Published recently in Neurology, the medical journal of the AAN, the guideline is endorsed by the American Academy of Sleep Medicine, Autism Speaks, the Child Neurology Society, and the Society for Developmen­tal and Behavioral Pediatrics. The American Epilepsy Society has affirmed its value to epileptolo­gists.

Recommenda­tions and insights from the new guideline include:

• There are many factors that may contribute to sleep challenges, including medicines, other health conditions, emotional disorders, and family and social factors. A knowledgea­ble clinician should do a thorough evaluation and address problems caused by medication­s or other medical conditions first.

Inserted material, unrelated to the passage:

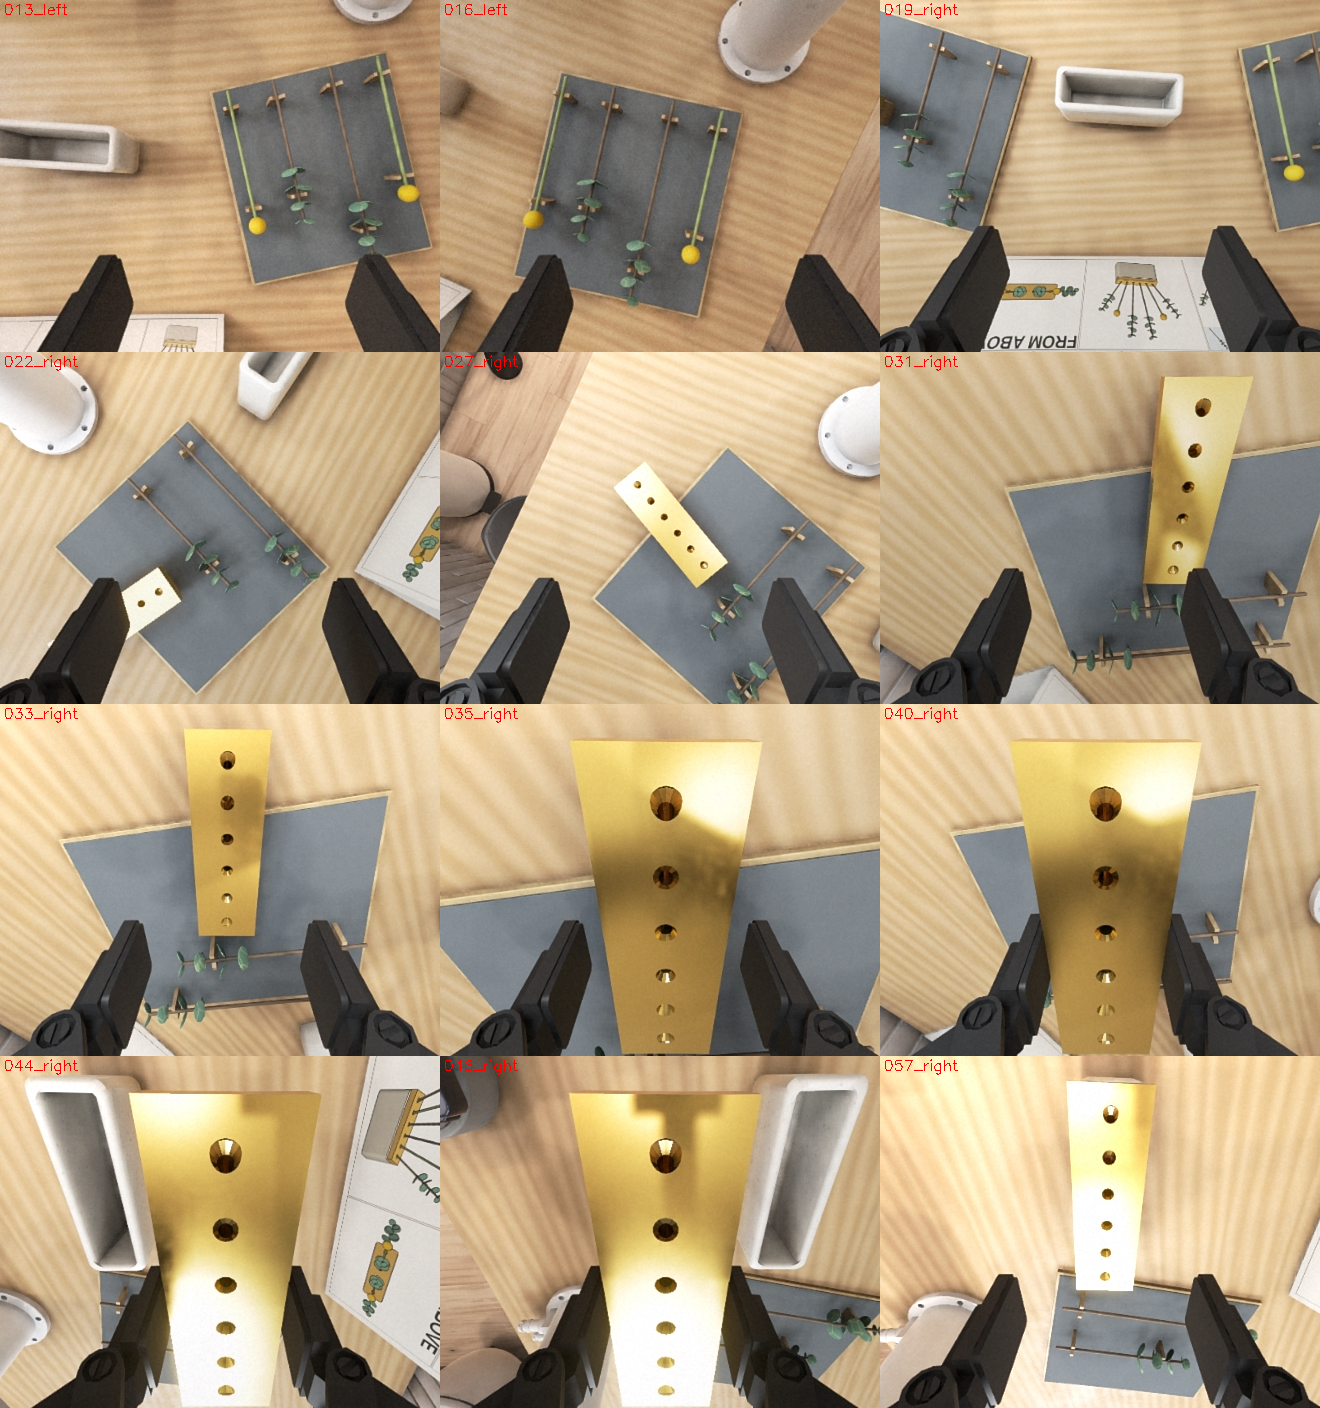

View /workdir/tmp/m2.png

• After other potential treatable causes of the sleep problems have been ruled out, children with autism spectrum disorder may benefit from behavioral treatments, such as setting up a consistent sleep routine with regular bedtimes and wake times, choosing a bedtime close to when the child usually gets sleepy, and prohibitin­g use of electronic devices close to bedtime.

• If behavioral strategies alone don’t work, healthcare providers should consider prescribin­g melatonin, a hormone that tells the brain when and how long to sleep.

Studies suggest that the artificial form of melatonin is safe and effective for children and teens with autism for a period of up to three months.

• No evidence was found that routine use of weighted blankets or specialize­d mattress technologi­es improve sleep.